いつの間に、こんな距離で歩いていたんだろう。お互い、無意識のうちに近づいてしまっていたのだろうか。
「ふぁ!いつの間に、こんな距離に……」
石井さんも、顔を真っ赤にして驚いている。
「さすがに、これでは言い逃れできないでしょ。ほら、どうなの?言ってみなよ」
「…っぐ!」
石野さんが、押されてる。何とかしないと……。
「ちょっと、亜影さん!そろそろその辺で……」
「そうよ!付き合ってる!私と押野くんは、その…付き合ってるの」
とうとう、耐えられなかったのか、石井さんが今まで隠してきた秘密を暴露してしまった。
「石井さん!?いいの?言っちゃって」
「うん。そりゃ恥ずかしいから、あんまり言いたくはなかったけど、美里は私の一番の親友だからね。隠してるのは、ダメかなって……」
そっか。俺が、安達に言ったのと同じ理由か。
「やっぱりね。これでスッキリした。最近の一乃は私に対してどっか、素っ気なかったからね。押野君がいるんなら仕方ないか」
「ごめんね、美里」
「ううん、私こそ、無理やり問い詰めちゃってごめんね。この写真は消しとくから」
そう言って、亜影さんは、写真の削除ボタンを押そうとする。
「あぁ!ちょっと待って!」
「どうしたの、押野君?」
「その……、その写真貰えないかな?」
俺と石井さんのツーショット。それに、すごく近い距離で触れ合っている。消すのはもったいない。

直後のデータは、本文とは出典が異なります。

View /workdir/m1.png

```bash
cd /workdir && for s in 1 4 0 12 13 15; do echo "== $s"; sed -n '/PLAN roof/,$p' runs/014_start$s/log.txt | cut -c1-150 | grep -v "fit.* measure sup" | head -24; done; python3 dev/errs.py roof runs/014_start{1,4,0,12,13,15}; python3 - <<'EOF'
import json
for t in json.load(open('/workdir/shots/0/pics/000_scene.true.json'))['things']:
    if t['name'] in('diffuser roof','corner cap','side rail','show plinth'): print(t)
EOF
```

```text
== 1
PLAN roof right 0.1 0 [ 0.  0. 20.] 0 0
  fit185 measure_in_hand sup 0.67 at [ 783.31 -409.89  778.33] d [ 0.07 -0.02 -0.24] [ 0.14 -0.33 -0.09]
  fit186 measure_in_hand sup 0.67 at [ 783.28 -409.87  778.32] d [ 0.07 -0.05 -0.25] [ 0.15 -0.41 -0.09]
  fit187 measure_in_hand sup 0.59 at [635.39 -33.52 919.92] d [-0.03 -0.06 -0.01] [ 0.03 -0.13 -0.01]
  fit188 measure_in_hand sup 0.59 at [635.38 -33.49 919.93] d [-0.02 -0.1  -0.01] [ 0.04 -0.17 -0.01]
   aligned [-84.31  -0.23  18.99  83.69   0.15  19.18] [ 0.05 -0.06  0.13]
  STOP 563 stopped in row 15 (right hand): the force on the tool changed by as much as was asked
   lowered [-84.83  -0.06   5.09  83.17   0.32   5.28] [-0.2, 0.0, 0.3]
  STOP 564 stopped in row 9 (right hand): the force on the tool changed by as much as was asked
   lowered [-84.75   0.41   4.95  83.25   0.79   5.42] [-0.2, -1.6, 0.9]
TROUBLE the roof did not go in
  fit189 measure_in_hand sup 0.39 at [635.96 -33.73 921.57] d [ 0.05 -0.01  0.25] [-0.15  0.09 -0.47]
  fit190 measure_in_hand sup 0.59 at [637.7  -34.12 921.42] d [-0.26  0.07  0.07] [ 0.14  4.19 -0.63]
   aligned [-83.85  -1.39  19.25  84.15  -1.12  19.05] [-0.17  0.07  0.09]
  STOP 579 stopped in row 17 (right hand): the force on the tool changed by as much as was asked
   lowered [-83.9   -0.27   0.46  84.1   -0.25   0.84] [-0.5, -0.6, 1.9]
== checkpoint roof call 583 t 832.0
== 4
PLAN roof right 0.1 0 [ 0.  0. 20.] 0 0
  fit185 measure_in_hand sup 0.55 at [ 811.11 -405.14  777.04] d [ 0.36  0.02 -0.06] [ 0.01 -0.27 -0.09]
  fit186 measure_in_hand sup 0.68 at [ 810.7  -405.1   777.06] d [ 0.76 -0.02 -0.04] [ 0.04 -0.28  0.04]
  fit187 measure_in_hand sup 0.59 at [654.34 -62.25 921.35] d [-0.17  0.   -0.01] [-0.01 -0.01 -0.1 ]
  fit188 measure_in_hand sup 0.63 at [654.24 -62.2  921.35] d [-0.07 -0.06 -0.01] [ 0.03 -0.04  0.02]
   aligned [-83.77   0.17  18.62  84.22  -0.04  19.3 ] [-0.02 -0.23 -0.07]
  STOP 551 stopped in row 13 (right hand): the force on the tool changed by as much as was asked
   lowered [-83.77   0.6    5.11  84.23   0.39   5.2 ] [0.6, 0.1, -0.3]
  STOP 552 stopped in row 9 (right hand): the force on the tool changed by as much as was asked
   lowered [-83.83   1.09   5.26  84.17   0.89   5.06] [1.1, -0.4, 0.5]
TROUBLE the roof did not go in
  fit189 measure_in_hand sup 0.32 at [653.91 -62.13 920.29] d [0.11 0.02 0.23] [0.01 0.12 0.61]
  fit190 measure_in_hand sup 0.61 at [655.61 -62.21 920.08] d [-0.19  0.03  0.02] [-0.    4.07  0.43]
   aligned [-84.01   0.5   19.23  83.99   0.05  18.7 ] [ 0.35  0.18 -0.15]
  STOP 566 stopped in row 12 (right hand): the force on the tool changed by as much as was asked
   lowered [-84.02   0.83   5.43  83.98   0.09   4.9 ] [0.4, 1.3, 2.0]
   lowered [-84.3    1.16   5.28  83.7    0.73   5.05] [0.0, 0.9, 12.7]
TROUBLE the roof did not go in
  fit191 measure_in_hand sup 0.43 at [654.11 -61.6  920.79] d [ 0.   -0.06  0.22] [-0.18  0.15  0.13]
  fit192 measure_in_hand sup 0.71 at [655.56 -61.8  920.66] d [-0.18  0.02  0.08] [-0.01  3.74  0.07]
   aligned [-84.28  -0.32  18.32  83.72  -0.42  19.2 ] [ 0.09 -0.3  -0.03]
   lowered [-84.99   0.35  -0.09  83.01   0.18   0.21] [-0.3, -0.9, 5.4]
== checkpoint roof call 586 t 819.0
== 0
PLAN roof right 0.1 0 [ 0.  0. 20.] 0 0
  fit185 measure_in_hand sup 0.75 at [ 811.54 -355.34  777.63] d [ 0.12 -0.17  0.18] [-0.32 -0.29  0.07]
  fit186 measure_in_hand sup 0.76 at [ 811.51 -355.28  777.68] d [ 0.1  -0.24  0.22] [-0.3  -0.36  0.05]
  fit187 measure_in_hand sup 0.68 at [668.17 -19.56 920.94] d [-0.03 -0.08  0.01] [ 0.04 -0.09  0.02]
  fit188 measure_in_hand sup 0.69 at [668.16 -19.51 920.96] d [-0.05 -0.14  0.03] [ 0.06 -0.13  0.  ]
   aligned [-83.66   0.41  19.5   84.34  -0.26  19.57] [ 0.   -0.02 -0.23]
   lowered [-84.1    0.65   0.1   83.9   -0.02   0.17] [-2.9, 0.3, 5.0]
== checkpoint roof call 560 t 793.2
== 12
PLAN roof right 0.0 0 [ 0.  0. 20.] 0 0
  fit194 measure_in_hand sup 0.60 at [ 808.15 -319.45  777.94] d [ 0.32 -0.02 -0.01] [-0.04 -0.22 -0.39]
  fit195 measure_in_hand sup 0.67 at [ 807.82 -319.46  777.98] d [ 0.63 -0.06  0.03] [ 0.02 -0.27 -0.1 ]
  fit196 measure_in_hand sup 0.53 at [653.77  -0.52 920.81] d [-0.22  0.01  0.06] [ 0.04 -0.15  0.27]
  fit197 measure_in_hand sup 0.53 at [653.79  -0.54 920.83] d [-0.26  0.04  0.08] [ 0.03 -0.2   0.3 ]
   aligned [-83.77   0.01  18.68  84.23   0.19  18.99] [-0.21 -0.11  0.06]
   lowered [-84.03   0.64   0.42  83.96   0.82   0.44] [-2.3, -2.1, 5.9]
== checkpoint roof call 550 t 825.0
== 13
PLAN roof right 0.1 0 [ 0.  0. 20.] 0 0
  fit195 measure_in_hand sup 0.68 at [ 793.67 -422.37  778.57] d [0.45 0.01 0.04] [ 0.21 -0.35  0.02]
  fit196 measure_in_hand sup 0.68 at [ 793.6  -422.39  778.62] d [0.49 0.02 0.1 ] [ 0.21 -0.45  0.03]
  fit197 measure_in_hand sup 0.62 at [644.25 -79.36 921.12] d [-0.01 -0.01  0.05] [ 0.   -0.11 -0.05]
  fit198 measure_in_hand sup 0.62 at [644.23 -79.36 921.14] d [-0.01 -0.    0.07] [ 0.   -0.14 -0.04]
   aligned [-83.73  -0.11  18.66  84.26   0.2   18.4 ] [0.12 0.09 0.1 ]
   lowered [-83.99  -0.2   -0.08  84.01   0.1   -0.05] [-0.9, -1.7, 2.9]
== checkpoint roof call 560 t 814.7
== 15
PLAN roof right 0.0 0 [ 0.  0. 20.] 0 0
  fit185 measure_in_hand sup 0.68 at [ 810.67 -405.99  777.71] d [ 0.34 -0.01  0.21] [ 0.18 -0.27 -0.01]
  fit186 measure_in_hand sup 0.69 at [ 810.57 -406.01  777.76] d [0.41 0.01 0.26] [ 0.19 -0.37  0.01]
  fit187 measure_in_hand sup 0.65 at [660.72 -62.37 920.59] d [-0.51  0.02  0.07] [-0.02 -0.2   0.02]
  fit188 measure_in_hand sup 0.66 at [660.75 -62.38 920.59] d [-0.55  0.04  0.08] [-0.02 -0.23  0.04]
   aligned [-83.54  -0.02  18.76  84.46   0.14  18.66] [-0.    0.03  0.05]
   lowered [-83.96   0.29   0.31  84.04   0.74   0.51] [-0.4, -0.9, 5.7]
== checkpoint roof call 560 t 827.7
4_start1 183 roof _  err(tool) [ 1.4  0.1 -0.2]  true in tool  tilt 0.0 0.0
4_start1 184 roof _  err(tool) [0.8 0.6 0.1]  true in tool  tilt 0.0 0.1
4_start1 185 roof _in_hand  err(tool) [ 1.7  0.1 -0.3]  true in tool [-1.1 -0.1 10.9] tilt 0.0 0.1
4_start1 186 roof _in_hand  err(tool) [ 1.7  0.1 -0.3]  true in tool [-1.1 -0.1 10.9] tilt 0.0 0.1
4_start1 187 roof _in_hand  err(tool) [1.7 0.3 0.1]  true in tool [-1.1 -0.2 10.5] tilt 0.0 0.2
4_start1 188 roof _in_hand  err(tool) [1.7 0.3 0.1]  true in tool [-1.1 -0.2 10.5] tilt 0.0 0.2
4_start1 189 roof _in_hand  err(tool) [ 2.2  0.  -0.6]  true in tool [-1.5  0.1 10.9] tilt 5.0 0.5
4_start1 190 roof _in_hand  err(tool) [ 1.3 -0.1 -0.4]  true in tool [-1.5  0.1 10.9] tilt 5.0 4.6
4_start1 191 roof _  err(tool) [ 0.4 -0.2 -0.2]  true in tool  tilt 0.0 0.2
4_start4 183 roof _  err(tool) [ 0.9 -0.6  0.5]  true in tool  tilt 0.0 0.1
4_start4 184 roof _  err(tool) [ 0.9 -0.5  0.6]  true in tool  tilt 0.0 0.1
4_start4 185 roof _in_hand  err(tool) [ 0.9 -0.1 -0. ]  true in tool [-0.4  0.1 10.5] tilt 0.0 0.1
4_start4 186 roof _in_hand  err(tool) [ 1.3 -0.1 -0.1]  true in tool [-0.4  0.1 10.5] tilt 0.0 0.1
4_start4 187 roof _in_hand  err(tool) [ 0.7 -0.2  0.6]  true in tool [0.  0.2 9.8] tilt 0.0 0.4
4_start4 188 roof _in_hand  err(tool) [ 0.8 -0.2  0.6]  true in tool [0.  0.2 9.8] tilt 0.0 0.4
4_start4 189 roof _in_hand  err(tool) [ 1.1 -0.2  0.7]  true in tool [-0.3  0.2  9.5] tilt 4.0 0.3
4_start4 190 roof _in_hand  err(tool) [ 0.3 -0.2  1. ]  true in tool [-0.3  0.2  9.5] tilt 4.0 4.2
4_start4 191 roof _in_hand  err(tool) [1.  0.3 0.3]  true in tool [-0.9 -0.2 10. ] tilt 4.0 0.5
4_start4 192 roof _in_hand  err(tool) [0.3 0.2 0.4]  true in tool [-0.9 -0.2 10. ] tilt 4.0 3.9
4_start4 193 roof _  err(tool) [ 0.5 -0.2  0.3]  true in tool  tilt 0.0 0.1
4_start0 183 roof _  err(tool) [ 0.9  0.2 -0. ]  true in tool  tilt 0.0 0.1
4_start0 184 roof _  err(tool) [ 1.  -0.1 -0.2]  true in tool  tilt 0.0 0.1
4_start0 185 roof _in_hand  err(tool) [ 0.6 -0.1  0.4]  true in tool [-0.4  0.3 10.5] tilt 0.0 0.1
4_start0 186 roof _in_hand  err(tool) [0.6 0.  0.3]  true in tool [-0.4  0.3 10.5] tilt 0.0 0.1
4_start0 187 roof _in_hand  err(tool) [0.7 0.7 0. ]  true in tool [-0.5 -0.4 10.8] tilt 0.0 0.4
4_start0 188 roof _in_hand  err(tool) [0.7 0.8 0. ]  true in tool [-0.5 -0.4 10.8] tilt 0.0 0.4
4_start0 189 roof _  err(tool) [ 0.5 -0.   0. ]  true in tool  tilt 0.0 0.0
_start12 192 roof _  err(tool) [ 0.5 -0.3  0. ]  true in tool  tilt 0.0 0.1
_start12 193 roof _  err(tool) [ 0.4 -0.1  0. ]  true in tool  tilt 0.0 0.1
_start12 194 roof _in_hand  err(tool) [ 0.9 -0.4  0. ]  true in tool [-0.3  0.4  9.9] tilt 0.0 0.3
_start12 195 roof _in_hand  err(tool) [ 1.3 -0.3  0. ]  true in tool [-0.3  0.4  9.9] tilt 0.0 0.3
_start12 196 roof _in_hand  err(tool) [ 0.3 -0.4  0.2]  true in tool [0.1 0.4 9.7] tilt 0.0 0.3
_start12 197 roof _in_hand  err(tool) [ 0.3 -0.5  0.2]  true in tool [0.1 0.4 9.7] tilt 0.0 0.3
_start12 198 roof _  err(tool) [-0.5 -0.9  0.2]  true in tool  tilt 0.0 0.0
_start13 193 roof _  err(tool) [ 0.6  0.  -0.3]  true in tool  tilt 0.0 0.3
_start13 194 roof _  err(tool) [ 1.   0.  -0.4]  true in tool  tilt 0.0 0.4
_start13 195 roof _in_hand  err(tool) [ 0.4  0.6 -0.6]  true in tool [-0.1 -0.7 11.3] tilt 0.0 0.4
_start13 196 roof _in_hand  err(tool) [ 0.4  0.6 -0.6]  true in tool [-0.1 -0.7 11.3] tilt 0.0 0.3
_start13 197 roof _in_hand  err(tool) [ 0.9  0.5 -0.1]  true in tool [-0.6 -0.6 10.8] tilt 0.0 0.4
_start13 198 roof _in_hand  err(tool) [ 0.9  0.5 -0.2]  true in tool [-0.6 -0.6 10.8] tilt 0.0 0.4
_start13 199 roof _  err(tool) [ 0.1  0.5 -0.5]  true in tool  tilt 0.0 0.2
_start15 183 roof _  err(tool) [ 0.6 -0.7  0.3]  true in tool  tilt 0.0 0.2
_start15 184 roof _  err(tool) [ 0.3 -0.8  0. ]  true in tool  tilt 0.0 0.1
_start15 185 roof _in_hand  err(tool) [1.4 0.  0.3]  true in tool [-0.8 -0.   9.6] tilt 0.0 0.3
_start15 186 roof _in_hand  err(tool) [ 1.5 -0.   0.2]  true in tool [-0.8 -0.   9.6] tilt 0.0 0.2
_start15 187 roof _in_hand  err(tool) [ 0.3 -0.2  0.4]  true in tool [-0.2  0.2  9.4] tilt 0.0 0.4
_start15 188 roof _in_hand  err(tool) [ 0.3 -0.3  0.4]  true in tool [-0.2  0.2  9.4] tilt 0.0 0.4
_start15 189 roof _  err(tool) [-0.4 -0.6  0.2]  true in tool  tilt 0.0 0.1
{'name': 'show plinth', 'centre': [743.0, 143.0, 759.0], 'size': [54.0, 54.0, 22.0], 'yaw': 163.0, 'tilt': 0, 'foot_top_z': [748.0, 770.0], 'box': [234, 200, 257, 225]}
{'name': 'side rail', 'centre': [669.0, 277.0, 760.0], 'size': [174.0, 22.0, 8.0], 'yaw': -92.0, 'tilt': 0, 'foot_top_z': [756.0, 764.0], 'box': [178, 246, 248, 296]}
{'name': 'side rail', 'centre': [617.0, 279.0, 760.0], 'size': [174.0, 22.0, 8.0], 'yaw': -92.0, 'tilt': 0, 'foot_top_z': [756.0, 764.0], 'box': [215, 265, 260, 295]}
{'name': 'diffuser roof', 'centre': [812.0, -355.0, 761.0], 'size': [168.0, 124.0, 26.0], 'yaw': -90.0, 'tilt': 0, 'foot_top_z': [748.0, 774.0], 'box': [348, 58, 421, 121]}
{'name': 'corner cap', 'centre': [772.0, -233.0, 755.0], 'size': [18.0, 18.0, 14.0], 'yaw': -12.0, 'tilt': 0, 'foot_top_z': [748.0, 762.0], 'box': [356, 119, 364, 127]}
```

「ちょっと、押野くん!?み、美里……その、私も貰えないかな?」
「もう、何よカップルは。初々しすぎるでしょ」
俺は、亜影さんと連絡先を交換して、写真を送ってもらった。
「それにしても、良かったね一乃。ずっと、押野君が好きだって悩んでたから」
「ちょっ!美里……」
「え?そうなの?」
それは初耳だ。てっきり、俺の片思いだと思ってたから。
「しょっちゅう私に相談してたもんね」
「もう、やめて!バカ!嫌い、美里」
そうだったんだ。石井さんも、俺のことがずっと好きでいてくれてたんだ。
「押野くんも、なんなのその顔!」
どうやら、顔がとてつもなくにやけていたようだ。
その後、放課後になり俺は約束通り、石井さんと一緒に下校をしていた。
「はぁ、今日は散々な一日だった」
石井さんが肩を落としてつぶやく。
「そうだね。でも、新しい発見もあったから俺は悪くなかったかもって」
「新しい発見って?」
「石井さんが、俺のことずっと好きでいてくれたこと」
「……そ、それは…」
ボフッ!と、顔を赤くする石井さん。
「……あの、押野くん、もうちょっと寄っていいかな?押野くんに」
そう言って、石井さんは身体を近づけてきた。
そう、亜影さんが見せてきた写真の位置ぐらいまで。肩と肩が触れ合う距離だ。
「う、うん……」
「………………」
その後、しばらく会話が途切れてしまい、お互いの心臓の音だけが伝わってくるようだ。
「あの、これって、もしかしたら手を繋ぐよりも近い距離なのかもね」
不意に、石井さんがそう言った。
考えてみれば、手を繋ぐとその分距離が出来てしまうけれど、これならば何も遮る物がないから、非常に近くなる。
「そ、そうだね…」
「手を繋ぐのは、恥ずかしいけど、これなら大丈夫かな……。押野くんは、嫌じゃない?」
「う、うん…。というか、むしろ俺はこの距離がうれしいかな」
すごくドキドキするが……。
「そっか。なんか、押野くんを近くに感じられるな…」
そのままの距離感のまま、俺たちはいつもの駅で別れた。
今日は、本当に色々あった。
そして、いろんなことを発見できた。
石井さんも俺のことがずっと好きだったこと、そして、手を繋ぐよりも近い距離。